Saturday, October 8, 2011
So, the other night I was feeling pretty sick. Really, really rotten. I've had a cold for about three weeks and this past week was maybe the worst, mostly because I lost my voice (and felt like poo). Anyway, my mom basically ordered me to her house. And she made me supper. And she put me to bed. And the next morning she gave me a big hug and kiss.
I felt loads better.
This is just one of the many reasons why my mother is maybe the most amazing person I know. She is selfless, loving, and a happy and positive person to be around. Even when things aren't always so easy. I'm not going to go into great detail about my mom and what is happening in her/our lives right now, partly because my mom gets embarrassed when I give too much detail on this blog, and this stuff has more to do with her than me, but let me say, she's got a lot on her plate. She's busy every. Single. Day. And while my dad, my brother, and I do make attempts to be helpful, it's not enough. But she still keeps chugging along. With a smile on her face.

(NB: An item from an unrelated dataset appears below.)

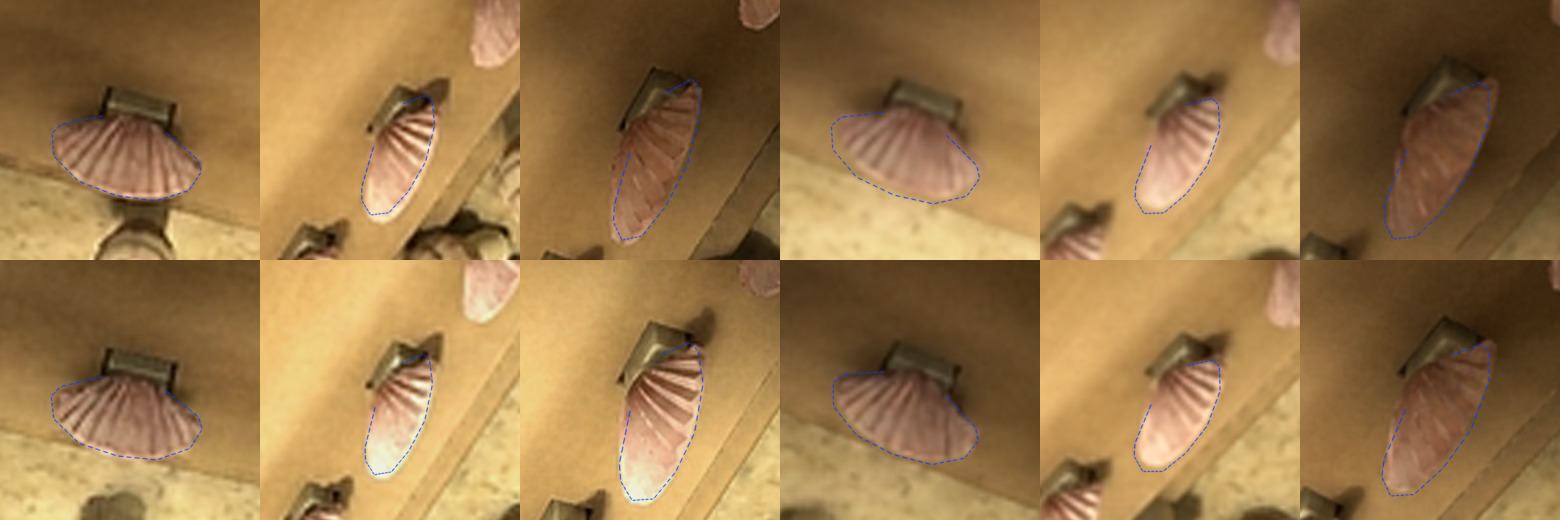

She is simultaneously caring for the family her lives in her home, family who live outside of her home, working a job, fulfilling other obligations, and dealing with whatever other unexpected things that crop up (like her 23 year old daughter needing to borrow $10 for gas because she forgot to ask her husband before he left for work, leaving her to meet said daughter at her granddaughter's daycare to drop off the money). I am consistently blown away by her ability to multi-task and hold it all together at the same time. I can't do it, not yet, and I wonder if I'll ever do it quite as well.
All of those balancing act/Supermom things aside, the biggest thing about my mom that completely floors me is how much she cares about my brother and I, and how much of a good mom that she is. Obviously our relationship was/is not always perfect, but there has never, ever been a day in my life where I doubted the love of my mother or whether or not I could go to her with something. She has always been a solid and loving force in my life, even in the days when I would scream, "I hate you!" and slam the door in her face (Sorry, Mom...:-().
I've always said, if I can be half the mother she was to Lizzie, then Lizzie will have it pretty darn good.